O Papa pede a todos os católicos que rezem por um diálogo genuíno entre as comunidades do Médio Oriente e lembra que a unidade entre cristãos, judeus e muçulmanos “é baseada em laços espirituais e históricos".
Na edição de novembro de "O Vídeo do Papa", o Santo Padre assinala que existem muitas comunidades cristãs, judaicas e muçulmanas a “trabalhar pela paz, reconciliação e perdão”. Francisco espera que o “diálogo e unidade dentro de cada uma dessas comunidades aconteçam sem medo das diferenças”.
O Médio Oriente integra o Bahrein, Egito, Chipre, Irão, Iraque, Israel, Jordânia, Kuwait, Líbano, Omã, Catar, Arábia Saudita, Síria, Turquia, Emirados Árabes Unidos, Iémen e Palestina. A comunidade muçulmana deste território ronda os 93% da população, a comunidade cristã representa aproximadamente 5% e a judaica, que está concentrada principalmente em Israel, é de quase 2%.
Em julho de 2018, aquando da visita a Bari, o Papa Francisco mencionou a importância da reconciliação quando se dirigiu aos cristãos do Médio Oriente: “A paz não virá graças às tréguas sustentadas por muros e testes de força, mas pela vontade real de ouvir e dialogar”.
Reforçando a mensagem do Santo Padre, o Pe.
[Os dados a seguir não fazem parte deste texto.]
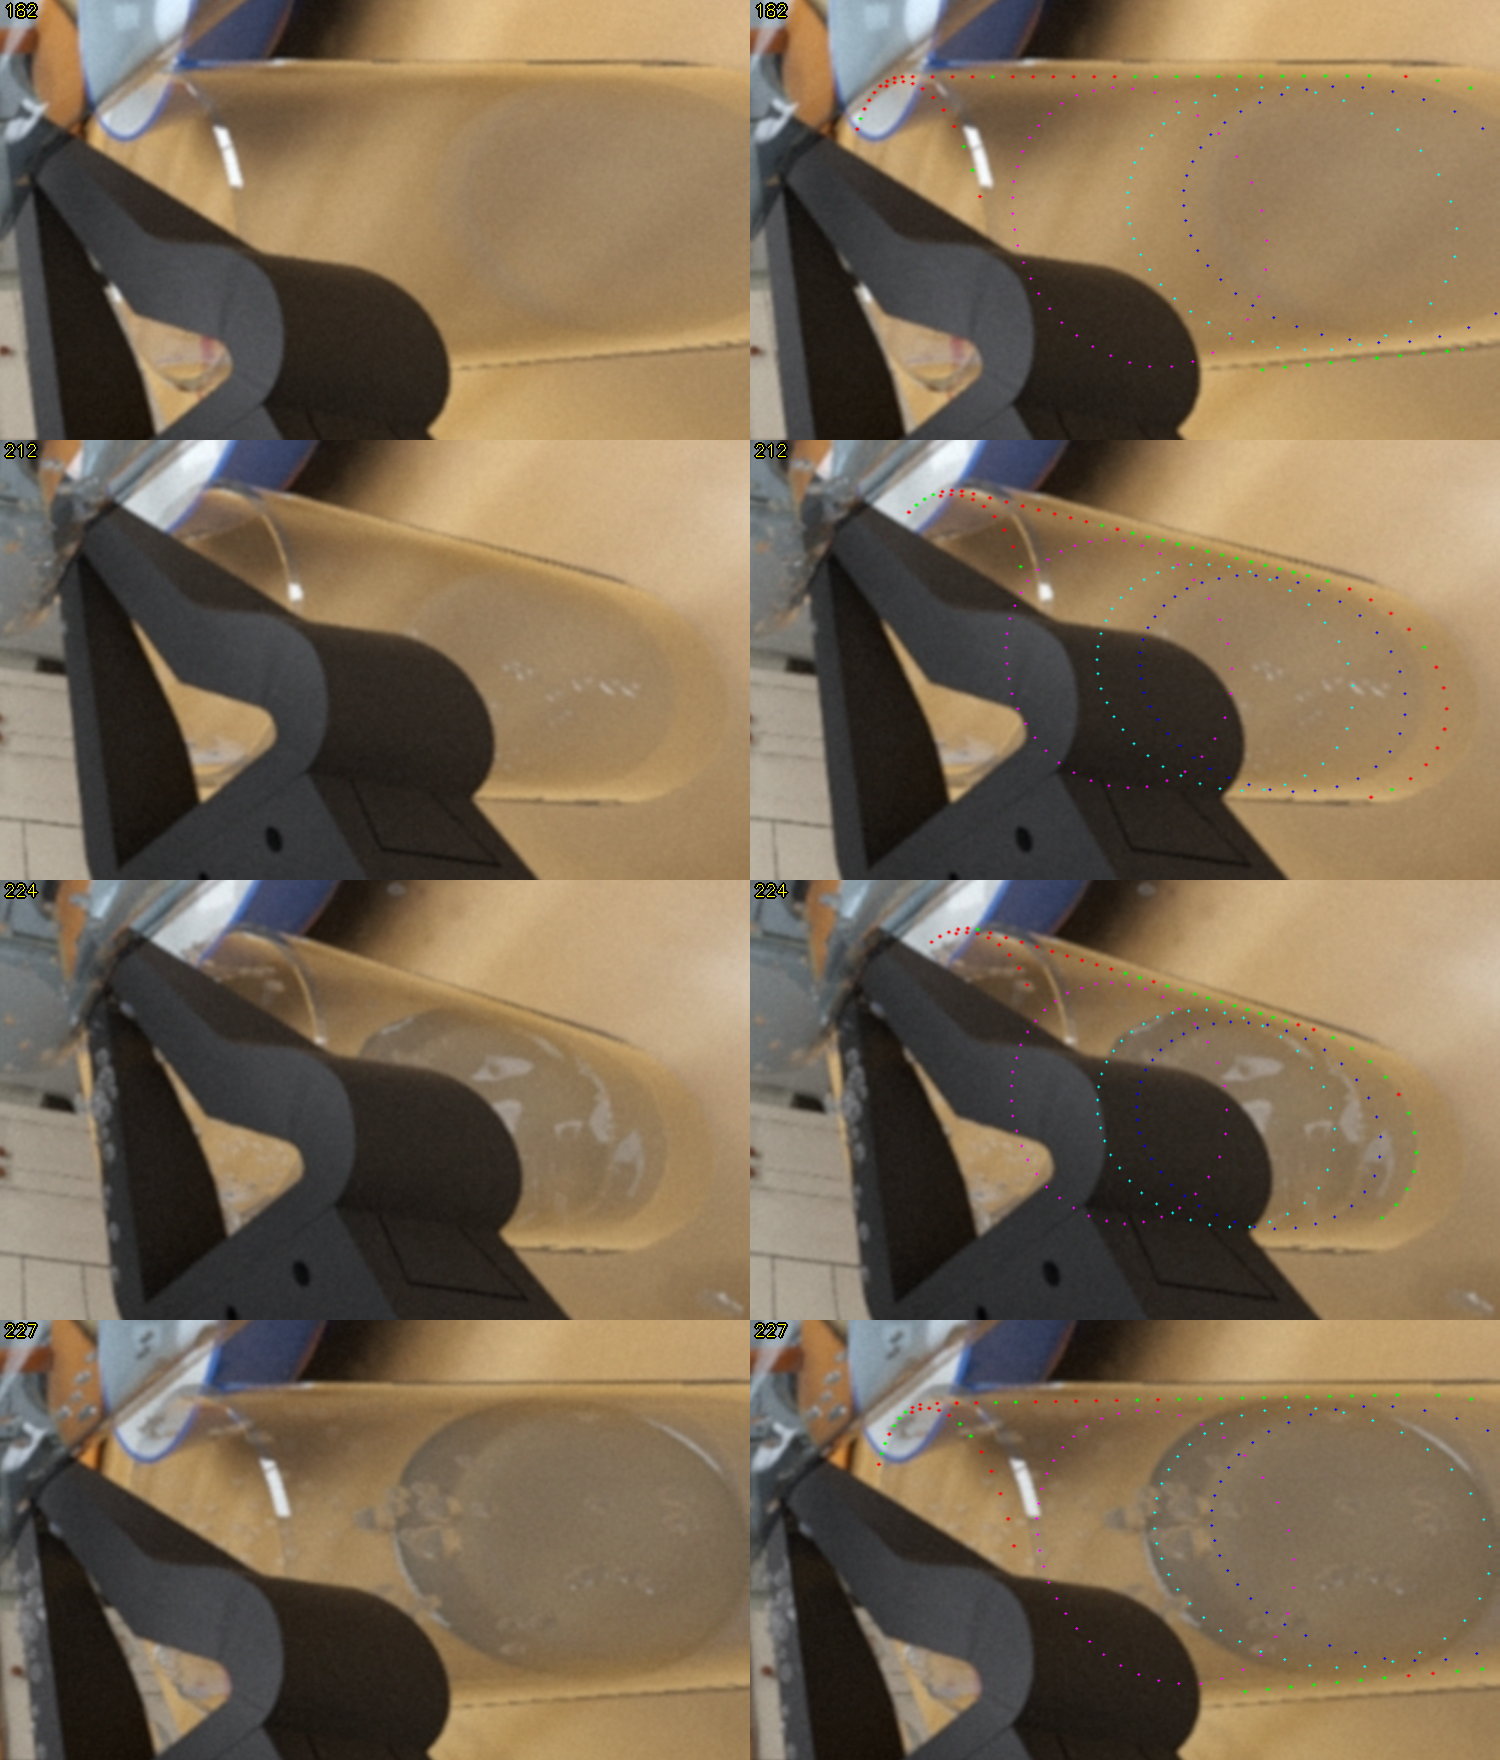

Frédéric Fornos, sj, Diretor Internacional da Rede Mundial de Oração do Papa (que inclui o Movimento Eucarístico Juvenil), diz que “esta é a terra onde nasceram as três grandes religiões monoteístas: Judaísmo, Cristianismo e Islamismo. É a terra de Abraão, Isaac e Jacob, a terra dos profetas e onde Jesus Cristo nasceu de Maria. A Igreja nasceu lá. Desde a época de Jesus até hoje, os cristãos sempre estiveram presentes nessas terras”.
“Este mês, somos convidados a interessarmo-nos pela diversidade das tradições religiosas e culturais do Médio Oriente”, afirma o responsável, acrescentando que “demonstrar interesse pelos homens e mulheres desta terra ajuda-nos a rezar por eles”.
O sacerdote jesuíta lembra que é possível rezar com o “Documento sobre a fraternidade humana, pela paz mundial e pela vida comum”, assinado pelo Santo Padre e pelo Grande Imã de Al-Azhar, que declara assumir a cultura do diálogo como um caminho: “O diálogo entre os que creem significa encontrar-se no enorme espaço dos valores espirituais, humanos e sociais comuns e investir na difusão das mais altas virtudes morais, pedidas pelas religiões”.